The programme was from 2006 and called Keith Jarrett: The art of improvisation and that's what it focused on. It was not in chronological order, but when did he do anything in chronological order? There were no 'talking heads', only talking musicians who were playing the stuff and lots of interview time with a surprisingly relaxed Keith Jarrett.

Talking about the process of improvisation he described it as going "from zero to zero" and that each time he had to "intentionally undo" what he had done before. For him it was a process of "learning what I wasn't doing" and that he realised that "my left hand knew things I didn't know" so "(I) gave it the right to just play".  Asked by the interviewer after one particularly intense description of the pain of the improvisation process if he was "very hard on himself?" Jarrett almost jokingly replied "Don't I sound like I am?"

Written down all this starts to sound like a contribution to Private Eye's Pseuds Corner; listen to him play and it makes perfect sense.

It was fascinating to hear Manfred Eicher, the founder of ECM records who recorded Jarrett over many years, recall how they were very concerned before recording the Koln Concert that the proper piano hadn't arrived and the one that was available 'sounded tinny'.  But didn't the recording only become the best selling solo jazz album of all time. It was also reassuring to hear that Eicher reckoned he had recorded about 100 solo performances in total and only very few appeared on record.

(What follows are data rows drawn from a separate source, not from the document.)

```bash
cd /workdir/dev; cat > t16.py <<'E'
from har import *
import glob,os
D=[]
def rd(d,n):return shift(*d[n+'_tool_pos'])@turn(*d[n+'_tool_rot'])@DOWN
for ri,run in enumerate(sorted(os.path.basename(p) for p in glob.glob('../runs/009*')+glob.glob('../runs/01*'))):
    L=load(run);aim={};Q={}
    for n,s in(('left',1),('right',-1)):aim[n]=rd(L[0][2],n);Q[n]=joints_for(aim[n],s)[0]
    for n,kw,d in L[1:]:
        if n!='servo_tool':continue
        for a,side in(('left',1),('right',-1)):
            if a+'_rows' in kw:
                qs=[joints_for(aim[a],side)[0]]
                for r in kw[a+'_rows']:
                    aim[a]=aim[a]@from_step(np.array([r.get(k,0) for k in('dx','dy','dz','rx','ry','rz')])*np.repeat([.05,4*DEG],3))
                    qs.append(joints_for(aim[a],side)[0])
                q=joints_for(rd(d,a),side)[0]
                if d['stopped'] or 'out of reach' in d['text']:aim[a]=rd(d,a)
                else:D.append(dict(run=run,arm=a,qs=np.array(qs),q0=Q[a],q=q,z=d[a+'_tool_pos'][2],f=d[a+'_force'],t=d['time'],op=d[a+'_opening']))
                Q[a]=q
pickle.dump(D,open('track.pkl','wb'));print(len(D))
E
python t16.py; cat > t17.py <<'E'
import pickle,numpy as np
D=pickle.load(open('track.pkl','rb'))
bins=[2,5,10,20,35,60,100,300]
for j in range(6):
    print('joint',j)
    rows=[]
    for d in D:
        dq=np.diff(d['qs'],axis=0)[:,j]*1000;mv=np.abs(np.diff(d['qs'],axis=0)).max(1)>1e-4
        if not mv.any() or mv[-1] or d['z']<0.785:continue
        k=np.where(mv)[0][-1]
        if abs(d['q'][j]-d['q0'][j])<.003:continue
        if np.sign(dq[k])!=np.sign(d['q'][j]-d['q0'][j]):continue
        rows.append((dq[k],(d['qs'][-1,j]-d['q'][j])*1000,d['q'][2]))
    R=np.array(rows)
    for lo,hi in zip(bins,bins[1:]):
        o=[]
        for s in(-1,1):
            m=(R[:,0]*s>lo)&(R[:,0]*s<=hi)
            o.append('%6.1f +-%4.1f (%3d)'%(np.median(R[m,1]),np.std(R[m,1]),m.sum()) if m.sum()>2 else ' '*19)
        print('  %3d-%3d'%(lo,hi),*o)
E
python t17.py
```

But the great joy of the programme was that it made up mostly of live footage of all different periods of Jarrett's performing career. There was an extended piece of Jarrett playing a Mozart piano concerto with Chick Corea using a split screen showing both players at the same time.  The only voice was at the end where an older Chick Corea was watching the recording and as it finished he just said 'How nice'. Yes it was, Chick, it really was. A somewhat different performance to the last time I heard them play together at the Isle of Wight in 1970 with Miles Davis.

Then came some  film from the 1970s of the trio with Charlie Harden and Paul Motian (with Jarrett playing some soprano sax) followed by some numbers where Dewey Redman joined the trio. All beautiful stuff with close camera work focused on the musicians.

Back in time to the 1960s Europe when Jarrett played in Scandinavia and Jan Christiansen (Jan Garbarek's drummer) described going to see him play with Paul Motian every night for a week in Oslo in 1968. The terrific black and wide footage of some non-descript room with people sitting on the floor shows a totally recognisable piano-player playing with the same intensity, concentration and movements we know from later years.

This morphs into extended footage of Jarrett playing with Garbarek, Christiansen and the bassist Palle Danielsson with great versions of the The Wind-Up and My Song. A real feast of live music recordings.

The last section of the documentary deals with the illness Keith Jarrett contracted in 1996, which stopped him playing the piano for two years and he talked movingly of his battle with it. He described the fight as the effort to turn the 'disease into song' and when he could play properly again how he realised the 'miracle of playing'. Hearing this made me think it made sense why in his later concerts he protested so strongly against people coughing, taking photographs and using mobile phones.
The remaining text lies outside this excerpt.